A este respecto, el Evangelio invita a los creyentes a no acumular bienes de este mundo perecedero: "No amontonéis tesoros en la tierra, donde hay polilla y herrumbre que corroen, y ladrones que socavan y roban. Amontonad más bien tesoros en el cielo" (
Mt 6,19-20). Este es un deber inherente a la vocación cristiana, igual que el de trabajar para vencer la pobreza; y es también un medio muy eficaz para alcanzar tal objetivo.

La pobreza evangélica es muy distinta de la económica y social. Mientras ésta tiene características penosas y a menudo dramáticas cuando se sufre como una violencia, la pobreza evangélica es buscada libremente por la persona que trata de corresponder así a la exhortación de Cristo: "Cualquiera de vosotros que no renuncie a todos sus bienes, no puede ser discípulo mío" (Lc 14,33).

Esta pobreza evangélica se presenta como fuente de paz, porque gracias a ella la persona puede establecer una justa relación con Dios, con los demás y con la creación. La vida de quien actúa con esta perspectiva es, así, un testimonio de que la humanidad depende absolutamente de Dios, que ama a todas las criaturas, y los bienes materiales son considerados por lo que son: un don de Dios para el bien de todos.

La pobreza evangélica es algo que transforma a quienes la viven. Éstos no pueden permanecer indiferentes ante el sufrimiento de los que están en la miseria; es más, se sienten empujados a compartir activamente con Dios el amor preferencial por ellos (cf. SRS 42). Los pobres, según el espíritu del Evangelio, están dispuestos a sacrificar sus bienes y a sí mismos para que otros puedan vivir. Su único deseo es vivir en paz con todos, ofreciendo a los demás el don de la paz de Jesús (cf. Jn 14,27).

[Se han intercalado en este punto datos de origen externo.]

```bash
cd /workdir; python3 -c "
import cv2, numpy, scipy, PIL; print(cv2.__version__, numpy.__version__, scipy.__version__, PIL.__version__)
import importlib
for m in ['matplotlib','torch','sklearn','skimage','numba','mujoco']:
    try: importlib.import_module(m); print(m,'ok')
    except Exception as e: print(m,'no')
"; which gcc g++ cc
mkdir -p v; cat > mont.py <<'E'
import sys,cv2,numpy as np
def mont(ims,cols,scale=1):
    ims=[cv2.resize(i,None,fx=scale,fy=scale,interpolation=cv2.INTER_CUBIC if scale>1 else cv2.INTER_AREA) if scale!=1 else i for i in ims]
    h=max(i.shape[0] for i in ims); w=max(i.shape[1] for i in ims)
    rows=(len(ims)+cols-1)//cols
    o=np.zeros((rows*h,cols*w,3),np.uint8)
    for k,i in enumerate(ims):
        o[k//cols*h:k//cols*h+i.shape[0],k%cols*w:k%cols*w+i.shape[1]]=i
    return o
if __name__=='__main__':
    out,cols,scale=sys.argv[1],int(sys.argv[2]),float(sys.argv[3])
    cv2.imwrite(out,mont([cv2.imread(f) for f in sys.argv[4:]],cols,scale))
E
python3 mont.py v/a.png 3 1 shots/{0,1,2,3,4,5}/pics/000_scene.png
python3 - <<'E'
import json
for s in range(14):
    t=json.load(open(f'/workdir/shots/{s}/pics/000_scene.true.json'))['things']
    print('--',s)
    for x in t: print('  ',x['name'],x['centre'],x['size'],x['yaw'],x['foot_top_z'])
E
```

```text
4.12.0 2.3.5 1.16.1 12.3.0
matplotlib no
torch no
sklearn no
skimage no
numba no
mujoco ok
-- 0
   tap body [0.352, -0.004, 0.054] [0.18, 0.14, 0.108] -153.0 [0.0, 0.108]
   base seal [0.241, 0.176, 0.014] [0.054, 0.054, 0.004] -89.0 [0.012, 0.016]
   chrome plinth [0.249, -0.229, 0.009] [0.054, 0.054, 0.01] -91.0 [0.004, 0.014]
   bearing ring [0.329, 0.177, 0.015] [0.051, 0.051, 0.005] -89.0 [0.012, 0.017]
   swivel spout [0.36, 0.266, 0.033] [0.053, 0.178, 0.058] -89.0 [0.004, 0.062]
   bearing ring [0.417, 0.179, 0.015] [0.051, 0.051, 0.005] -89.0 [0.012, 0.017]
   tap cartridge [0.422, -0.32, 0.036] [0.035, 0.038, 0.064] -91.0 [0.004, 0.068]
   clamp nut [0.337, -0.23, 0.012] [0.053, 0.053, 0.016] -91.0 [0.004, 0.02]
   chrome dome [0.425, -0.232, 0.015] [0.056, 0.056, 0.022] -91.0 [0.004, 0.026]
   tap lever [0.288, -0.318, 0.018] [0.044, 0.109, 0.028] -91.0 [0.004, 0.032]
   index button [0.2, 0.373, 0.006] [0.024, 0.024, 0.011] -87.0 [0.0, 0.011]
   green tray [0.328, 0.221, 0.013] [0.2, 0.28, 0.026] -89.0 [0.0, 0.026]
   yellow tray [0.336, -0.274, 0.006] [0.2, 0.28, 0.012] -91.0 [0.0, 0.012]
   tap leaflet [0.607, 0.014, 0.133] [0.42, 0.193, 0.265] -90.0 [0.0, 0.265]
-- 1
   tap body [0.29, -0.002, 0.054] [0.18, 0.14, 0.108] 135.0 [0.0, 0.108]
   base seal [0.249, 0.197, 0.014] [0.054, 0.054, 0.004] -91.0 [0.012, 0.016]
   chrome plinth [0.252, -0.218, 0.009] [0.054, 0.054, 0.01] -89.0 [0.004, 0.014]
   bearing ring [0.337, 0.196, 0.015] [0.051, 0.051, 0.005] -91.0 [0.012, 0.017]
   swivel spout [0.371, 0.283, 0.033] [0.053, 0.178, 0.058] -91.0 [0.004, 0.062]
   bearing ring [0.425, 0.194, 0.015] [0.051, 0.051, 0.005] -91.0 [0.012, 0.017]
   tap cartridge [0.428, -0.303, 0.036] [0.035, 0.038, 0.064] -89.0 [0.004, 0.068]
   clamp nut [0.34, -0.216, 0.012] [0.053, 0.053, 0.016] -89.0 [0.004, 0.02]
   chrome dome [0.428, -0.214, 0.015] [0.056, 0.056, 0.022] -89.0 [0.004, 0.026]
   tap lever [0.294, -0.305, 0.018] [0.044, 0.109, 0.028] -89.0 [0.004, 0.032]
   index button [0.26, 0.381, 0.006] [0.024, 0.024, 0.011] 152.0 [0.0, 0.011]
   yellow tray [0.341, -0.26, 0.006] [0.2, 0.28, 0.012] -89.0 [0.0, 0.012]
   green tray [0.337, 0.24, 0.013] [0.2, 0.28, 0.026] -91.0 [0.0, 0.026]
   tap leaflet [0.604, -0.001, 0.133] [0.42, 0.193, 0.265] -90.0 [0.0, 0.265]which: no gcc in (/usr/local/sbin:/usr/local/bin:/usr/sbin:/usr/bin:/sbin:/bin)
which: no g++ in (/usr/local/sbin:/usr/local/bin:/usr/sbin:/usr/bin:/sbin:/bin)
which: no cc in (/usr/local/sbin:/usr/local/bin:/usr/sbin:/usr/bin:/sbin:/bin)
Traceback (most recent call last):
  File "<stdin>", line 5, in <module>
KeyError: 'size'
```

El divino Maestro nos enseñó con su vida y sus palabras las exigencias características de esta pobreza que dispone a la verdadera libertad. Él, "siendo de condición divina, no retuvo ávidamente el ser igual a Dios, sino que se despojó de sí mismo tomando condición de siervo" (Ph 2,6-7). Nació en la pobreza; de niño se vio obligado al exilio con su familia para huir de la crueldad de Herodes; vivió como uno que "no tiene donde reclinar la cabeza" (Mt 8,20). Fue denigrado como "un comilón y un bebedor, amigo de publicanos y pecadores" (Mt 11,19) y sufrió la muerte reservada a los criminales. Llamó bienaventurados a los pobres y aseguró que es para ellos el reino de Dios (cf. Lc 6,20). Recordó a los ricos que el engaño de la riqueza sofoca la Palabra (cf. Mt 13,22), y que para ellos es difícil entrar en el reino de Dios (cf. Mc 10,25).

El ejemplo de Cristo, así como su palabra, es norma para los cristianos. Sabemos que todos, sin distinción, en el día del juicio universal, seremos juzgados sobre nuestro amor concreto a los hermanos. Es más, será en el amor manifestado concretamente como muchos, aquel día, descubrirán que encontraron a Cristo, aun no habiéndolo conocido de manera explícita (cf. Mt 25,35-37).

"¡Si quieres la paz, sal al encuentro del pobre!". ¡Que los ricos y los pobres puedan reconocerse como hermanos y hermanas, compartiendo entre sí todo lo que poseen, como hijos de un único Dios que ama a todos, que quiere el bien de todos, que ofrece a todos el don de la paz!

Vaticano, 8 de diciembre de 1992.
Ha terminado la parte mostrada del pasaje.